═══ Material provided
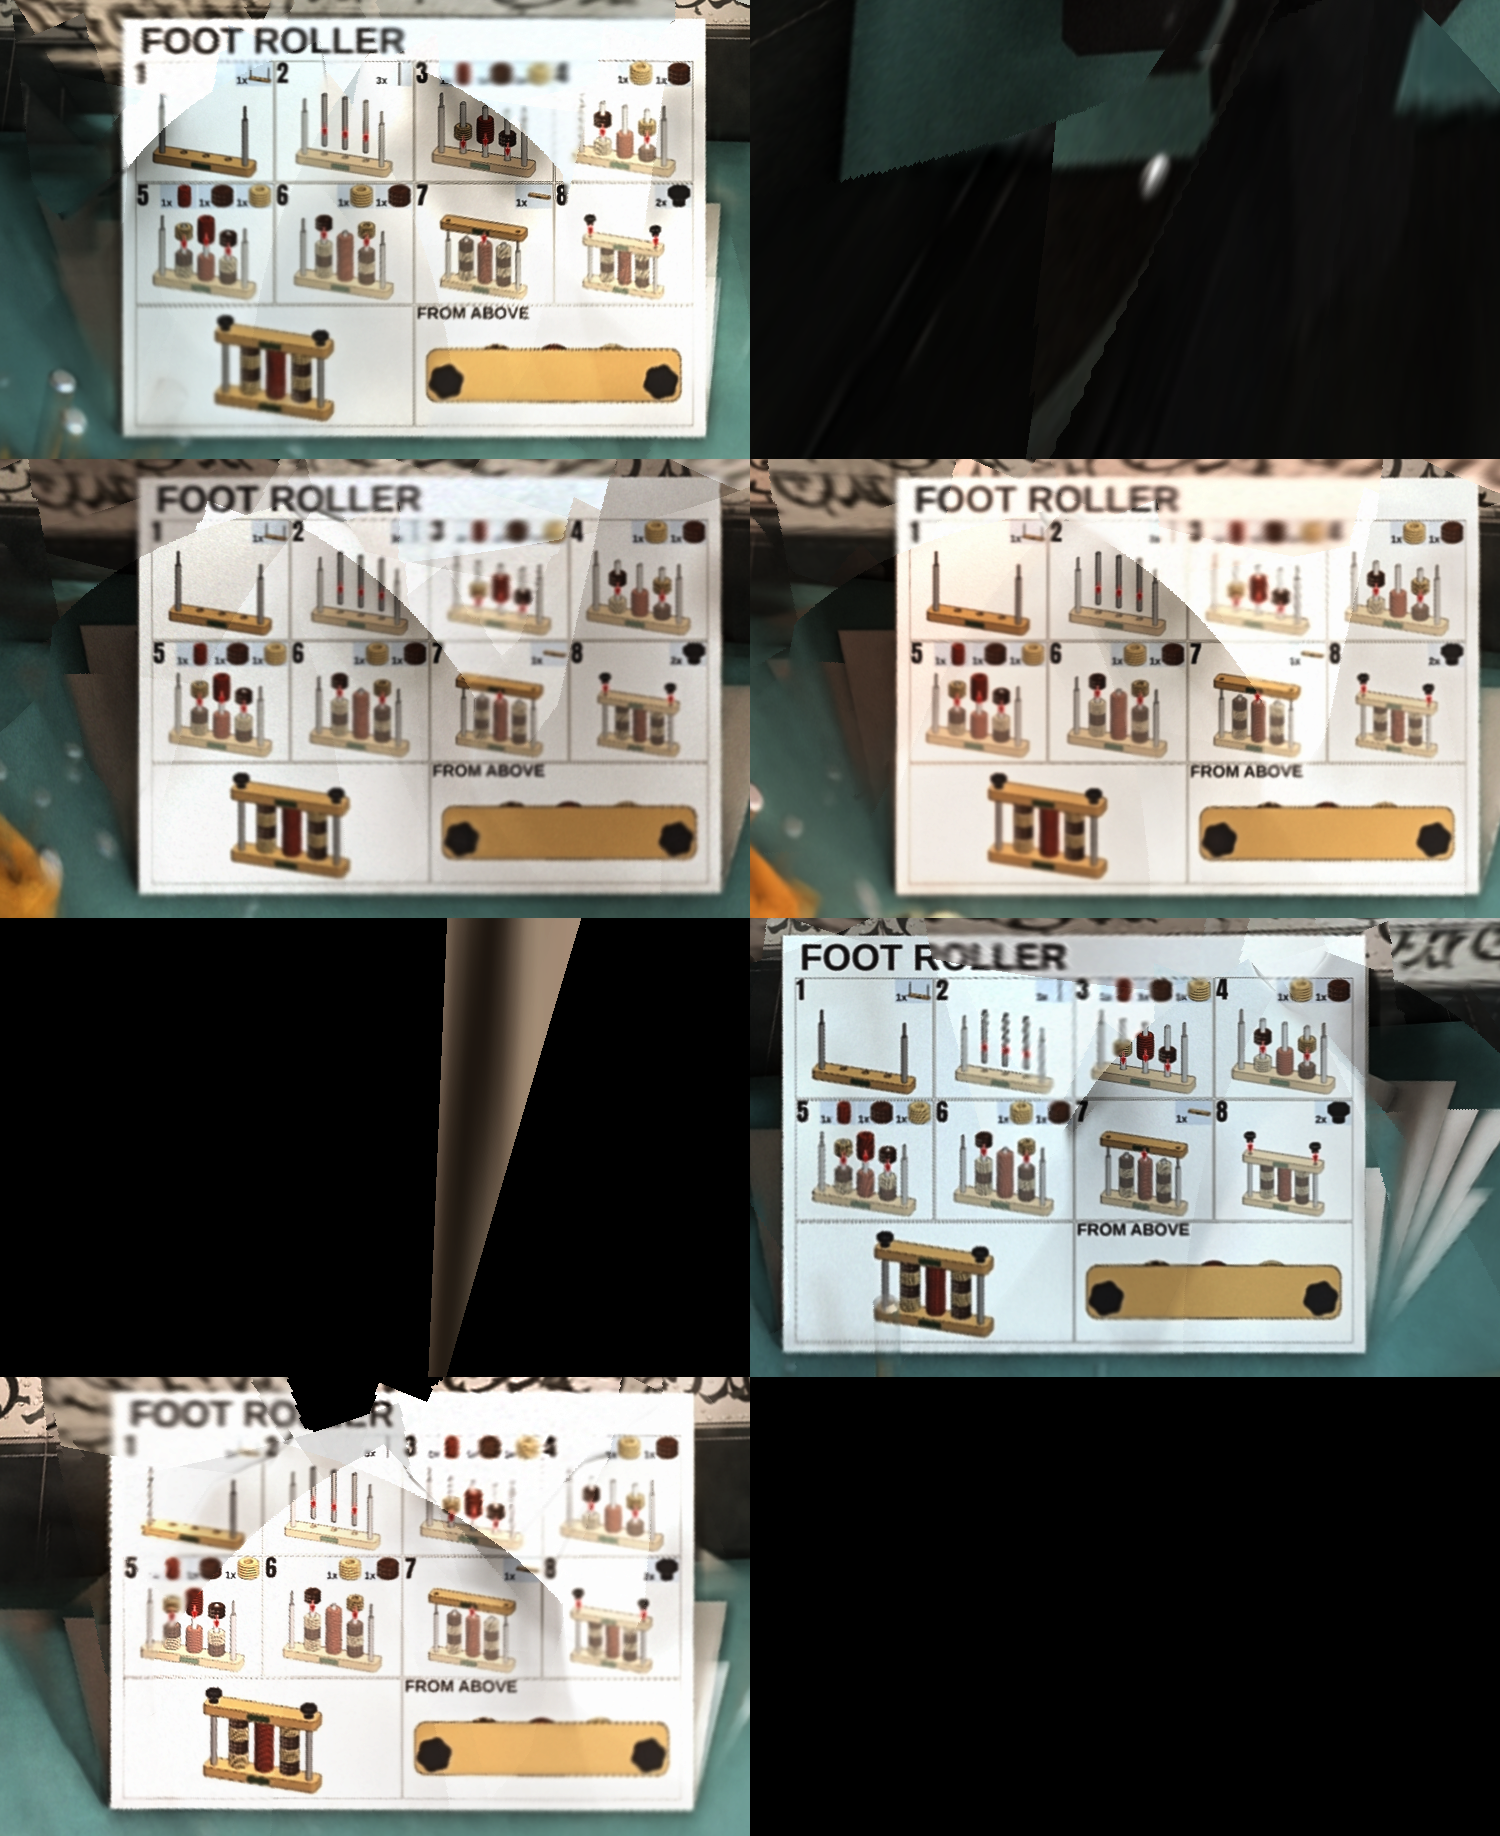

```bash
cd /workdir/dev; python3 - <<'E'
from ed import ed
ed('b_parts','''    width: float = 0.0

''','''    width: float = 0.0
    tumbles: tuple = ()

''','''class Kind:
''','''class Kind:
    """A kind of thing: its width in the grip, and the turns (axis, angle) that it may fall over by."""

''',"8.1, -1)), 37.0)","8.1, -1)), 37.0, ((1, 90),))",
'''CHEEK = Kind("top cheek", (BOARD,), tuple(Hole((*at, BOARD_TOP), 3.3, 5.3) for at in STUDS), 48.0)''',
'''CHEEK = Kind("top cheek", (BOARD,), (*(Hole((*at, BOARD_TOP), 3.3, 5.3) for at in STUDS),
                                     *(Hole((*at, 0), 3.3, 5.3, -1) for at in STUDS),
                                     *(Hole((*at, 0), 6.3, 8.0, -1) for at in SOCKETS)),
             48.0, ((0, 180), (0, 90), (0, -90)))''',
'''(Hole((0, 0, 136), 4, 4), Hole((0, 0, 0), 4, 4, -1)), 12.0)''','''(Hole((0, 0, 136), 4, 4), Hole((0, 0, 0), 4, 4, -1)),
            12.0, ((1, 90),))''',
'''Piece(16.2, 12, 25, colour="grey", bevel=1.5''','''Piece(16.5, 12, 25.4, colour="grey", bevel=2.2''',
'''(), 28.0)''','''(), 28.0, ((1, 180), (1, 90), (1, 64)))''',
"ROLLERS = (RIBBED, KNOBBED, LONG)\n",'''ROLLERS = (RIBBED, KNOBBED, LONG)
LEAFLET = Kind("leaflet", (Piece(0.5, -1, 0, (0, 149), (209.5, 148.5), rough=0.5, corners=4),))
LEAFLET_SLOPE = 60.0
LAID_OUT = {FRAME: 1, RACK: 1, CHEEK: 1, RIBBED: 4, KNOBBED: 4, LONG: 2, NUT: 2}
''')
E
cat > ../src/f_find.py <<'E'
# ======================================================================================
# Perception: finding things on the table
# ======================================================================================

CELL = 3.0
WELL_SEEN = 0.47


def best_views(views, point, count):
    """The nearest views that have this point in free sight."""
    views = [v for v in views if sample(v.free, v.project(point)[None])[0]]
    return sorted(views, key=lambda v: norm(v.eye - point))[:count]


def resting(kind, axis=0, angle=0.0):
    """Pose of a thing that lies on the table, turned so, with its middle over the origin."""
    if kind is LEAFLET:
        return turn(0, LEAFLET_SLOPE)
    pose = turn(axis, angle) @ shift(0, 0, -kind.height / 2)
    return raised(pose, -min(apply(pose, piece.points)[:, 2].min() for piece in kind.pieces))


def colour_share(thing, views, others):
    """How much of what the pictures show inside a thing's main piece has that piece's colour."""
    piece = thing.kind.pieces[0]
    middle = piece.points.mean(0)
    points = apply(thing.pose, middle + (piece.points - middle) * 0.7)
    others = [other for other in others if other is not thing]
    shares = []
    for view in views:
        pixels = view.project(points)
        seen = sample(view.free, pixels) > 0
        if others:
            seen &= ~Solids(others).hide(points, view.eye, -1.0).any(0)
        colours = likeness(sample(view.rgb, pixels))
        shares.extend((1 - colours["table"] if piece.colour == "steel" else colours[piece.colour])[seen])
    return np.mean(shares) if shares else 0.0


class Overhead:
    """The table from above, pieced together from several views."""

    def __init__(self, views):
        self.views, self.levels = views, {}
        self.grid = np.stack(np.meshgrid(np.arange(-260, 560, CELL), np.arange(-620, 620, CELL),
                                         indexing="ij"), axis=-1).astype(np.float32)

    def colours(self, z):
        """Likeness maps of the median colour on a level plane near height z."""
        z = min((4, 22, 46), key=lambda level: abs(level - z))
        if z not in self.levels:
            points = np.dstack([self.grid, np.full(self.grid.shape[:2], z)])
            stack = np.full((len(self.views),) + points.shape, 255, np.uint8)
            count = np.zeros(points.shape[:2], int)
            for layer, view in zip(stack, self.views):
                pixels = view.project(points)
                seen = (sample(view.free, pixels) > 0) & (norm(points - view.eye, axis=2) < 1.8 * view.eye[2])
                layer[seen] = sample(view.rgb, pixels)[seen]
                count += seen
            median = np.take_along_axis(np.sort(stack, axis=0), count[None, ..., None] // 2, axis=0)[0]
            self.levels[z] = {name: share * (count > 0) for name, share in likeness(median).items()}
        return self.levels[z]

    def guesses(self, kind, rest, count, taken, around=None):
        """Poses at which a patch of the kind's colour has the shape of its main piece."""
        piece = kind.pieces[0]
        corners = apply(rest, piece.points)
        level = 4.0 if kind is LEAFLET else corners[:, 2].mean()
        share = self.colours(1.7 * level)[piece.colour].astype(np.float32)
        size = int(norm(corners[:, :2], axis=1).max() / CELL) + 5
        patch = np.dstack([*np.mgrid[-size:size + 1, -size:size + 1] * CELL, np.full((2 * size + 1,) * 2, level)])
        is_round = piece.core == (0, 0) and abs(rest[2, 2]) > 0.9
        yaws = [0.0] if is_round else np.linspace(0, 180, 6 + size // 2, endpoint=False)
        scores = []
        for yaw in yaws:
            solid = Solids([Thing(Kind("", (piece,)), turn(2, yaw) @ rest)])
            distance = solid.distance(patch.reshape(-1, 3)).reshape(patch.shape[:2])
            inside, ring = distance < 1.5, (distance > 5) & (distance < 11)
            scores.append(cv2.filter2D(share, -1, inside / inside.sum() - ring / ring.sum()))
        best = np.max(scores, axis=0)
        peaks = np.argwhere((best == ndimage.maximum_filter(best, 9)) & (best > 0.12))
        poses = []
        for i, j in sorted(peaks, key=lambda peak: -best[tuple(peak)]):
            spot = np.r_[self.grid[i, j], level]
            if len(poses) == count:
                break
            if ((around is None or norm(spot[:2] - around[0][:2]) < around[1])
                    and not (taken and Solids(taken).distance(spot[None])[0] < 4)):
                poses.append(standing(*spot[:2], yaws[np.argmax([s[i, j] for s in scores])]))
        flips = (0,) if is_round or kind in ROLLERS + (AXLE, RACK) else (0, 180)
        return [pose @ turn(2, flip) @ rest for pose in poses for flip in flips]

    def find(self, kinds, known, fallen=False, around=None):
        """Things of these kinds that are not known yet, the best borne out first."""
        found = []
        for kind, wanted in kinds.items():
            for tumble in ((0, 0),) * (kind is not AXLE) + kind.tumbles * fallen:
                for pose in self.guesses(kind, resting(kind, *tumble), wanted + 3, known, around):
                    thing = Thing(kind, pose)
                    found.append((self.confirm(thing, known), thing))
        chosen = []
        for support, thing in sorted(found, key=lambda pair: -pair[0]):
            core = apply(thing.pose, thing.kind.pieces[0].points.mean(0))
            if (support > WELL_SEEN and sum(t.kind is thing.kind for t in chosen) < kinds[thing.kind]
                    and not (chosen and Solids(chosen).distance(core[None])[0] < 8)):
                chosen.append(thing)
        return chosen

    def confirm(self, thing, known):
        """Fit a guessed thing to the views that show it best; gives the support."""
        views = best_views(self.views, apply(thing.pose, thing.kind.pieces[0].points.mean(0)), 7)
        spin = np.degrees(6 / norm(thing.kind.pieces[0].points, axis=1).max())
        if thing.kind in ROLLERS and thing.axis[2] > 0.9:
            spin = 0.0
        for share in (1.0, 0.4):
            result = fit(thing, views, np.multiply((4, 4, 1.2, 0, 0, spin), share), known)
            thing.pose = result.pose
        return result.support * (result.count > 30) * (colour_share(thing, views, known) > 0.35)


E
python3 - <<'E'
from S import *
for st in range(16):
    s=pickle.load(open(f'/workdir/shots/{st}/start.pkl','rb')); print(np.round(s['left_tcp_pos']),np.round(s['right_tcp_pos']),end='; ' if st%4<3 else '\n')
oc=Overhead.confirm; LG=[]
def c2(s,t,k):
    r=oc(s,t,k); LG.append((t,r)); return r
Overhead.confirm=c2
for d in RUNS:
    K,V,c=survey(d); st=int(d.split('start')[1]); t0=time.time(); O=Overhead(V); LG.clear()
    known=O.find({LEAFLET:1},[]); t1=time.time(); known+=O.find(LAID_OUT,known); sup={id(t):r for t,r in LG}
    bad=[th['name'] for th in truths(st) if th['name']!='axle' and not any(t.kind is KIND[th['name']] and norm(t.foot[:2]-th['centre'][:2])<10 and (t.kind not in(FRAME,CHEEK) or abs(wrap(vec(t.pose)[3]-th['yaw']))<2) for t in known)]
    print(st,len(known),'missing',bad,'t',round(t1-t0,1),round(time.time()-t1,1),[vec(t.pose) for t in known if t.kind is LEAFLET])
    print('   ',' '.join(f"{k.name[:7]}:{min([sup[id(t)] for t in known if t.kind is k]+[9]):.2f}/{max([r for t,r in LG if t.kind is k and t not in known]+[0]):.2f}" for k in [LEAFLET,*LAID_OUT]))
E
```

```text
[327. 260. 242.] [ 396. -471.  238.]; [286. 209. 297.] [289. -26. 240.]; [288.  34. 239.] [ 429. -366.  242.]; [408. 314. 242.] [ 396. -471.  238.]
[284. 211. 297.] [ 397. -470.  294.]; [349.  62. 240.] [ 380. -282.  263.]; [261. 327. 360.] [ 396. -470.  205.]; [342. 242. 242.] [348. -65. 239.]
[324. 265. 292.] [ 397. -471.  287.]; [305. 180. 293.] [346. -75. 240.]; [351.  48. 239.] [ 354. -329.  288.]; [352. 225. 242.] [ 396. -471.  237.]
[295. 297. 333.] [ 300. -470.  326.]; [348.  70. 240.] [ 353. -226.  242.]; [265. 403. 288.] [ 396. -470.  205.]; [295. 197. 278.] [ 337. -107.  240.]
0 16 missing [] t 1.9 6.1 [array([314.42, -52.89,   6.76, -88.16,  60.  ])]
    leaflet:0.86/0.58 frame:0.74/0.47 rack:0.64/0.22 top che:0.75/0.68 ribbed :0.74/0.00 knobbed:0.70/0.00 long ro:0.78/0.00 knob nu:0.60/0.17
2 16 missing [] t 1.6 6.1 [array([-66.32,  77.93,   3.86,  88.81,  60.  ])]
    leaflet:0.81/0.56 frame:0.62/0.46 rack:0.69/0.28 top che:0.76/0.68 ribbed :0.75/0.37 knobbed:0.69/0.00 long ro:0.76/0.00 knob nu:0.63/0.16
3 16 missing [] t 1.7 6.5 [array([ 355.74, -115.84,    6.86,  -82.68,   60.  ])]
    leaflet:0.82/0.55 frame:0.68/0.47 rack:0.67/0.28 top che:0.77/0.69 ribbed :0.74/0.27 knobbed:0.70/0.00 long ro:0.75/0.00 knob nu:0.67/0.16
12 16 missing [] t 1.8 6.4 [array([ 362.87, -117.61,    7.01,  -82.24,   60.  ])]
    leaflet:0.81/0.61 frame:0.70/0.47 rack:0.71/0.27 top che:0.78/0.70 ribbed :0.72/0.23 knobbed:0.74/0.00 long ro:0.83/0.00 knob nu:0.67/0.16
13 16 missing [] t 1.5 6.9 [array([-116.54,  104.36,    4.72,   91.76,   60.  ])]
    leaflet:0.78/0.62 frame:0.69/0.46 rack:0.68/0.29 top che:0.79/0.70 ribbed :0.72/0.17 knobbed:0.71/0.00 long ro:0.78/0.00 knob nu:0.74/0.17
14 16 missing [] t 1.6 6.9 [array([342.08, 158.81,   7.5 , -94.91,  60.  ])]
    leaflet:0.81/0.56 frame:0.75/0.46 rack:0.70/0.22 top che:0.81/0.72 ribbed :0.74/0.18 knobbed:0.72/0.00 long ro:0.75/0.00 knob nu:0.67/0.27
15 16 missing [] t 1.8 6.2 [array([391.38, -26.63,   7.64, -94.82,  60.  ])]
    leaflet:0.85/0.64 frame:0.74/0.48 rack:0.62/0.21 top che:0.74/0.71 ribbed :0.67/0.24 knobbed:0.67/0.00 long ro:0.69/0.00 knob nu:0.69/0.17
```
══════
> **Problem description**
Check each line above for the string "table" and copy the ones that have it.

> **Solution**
# Perception: finding things on the table
    """Pose of a thing that lies on the table, turned so, with its middle over the origin."""
        shares.extend((1 - colours["table"] if piece.colour == "steel" else colours[piece.colour])[seen])
    """The table from above, pieced together from several views."""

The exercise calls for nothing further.